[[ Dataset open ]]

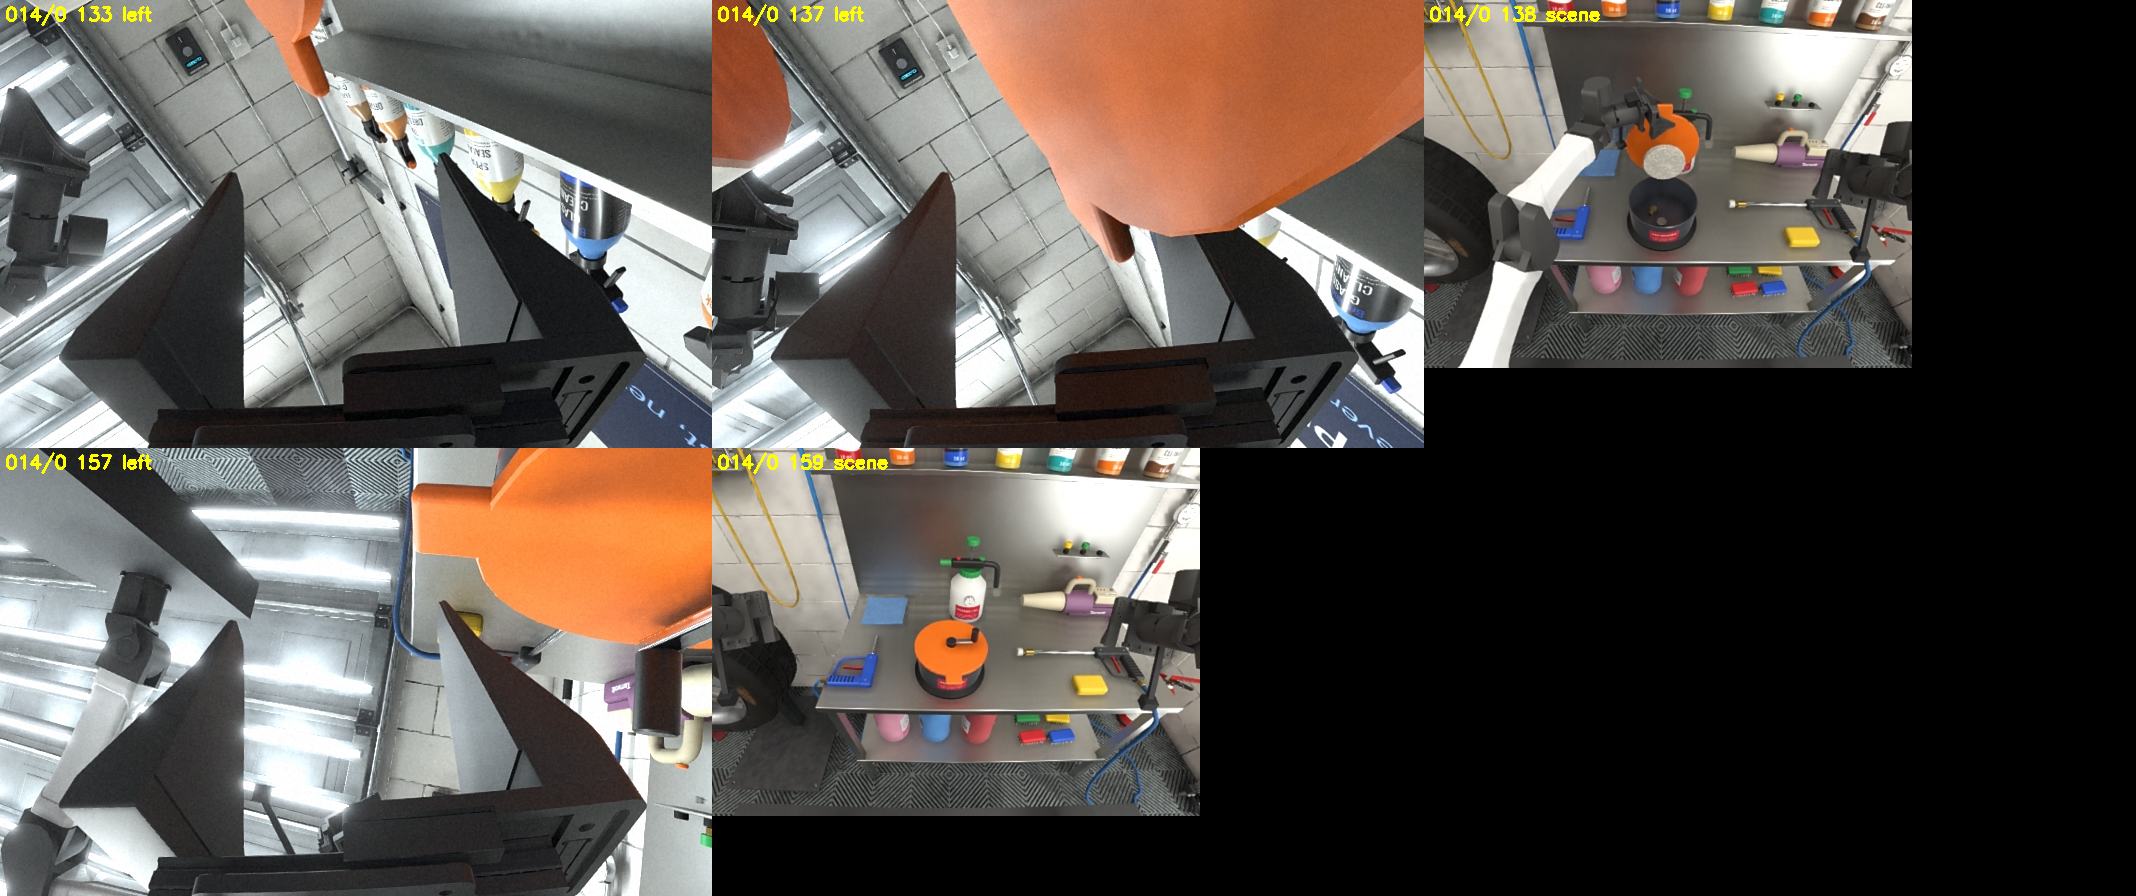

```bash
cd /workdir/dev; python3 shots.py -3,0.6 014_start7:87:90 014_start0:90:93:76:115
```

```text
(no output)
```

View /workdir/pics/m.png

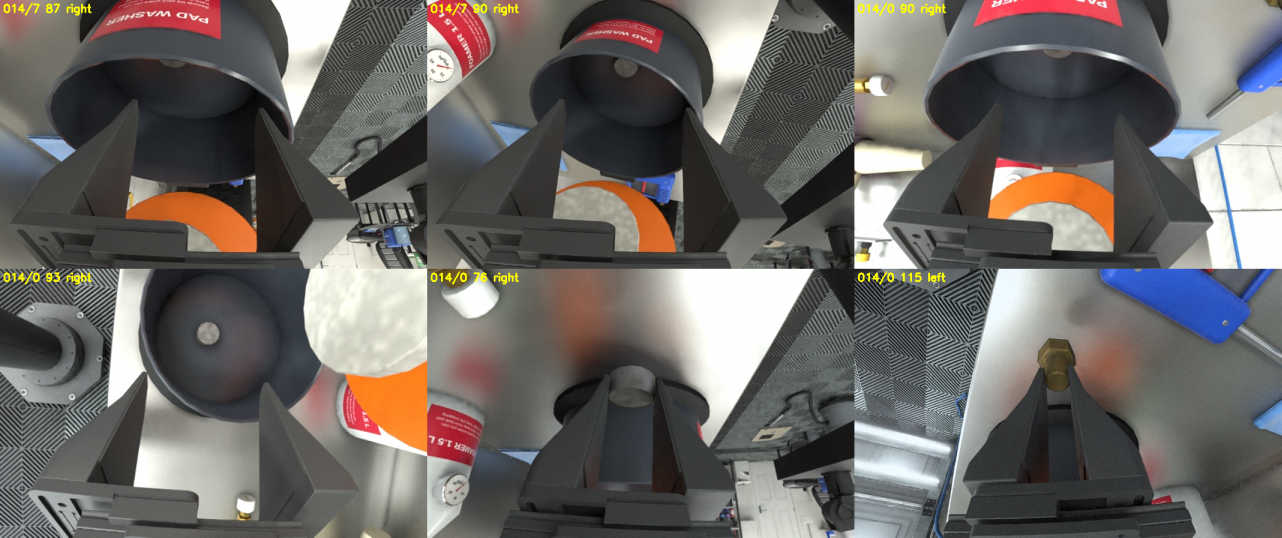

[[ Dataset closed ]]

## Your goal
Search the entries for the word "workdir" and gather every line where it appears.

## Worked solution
cd /workdir/dev; python3 shots.py -3,0.6 014_start7:87:90 014_start0:90:93:76:115
View /workdir/pics/m.png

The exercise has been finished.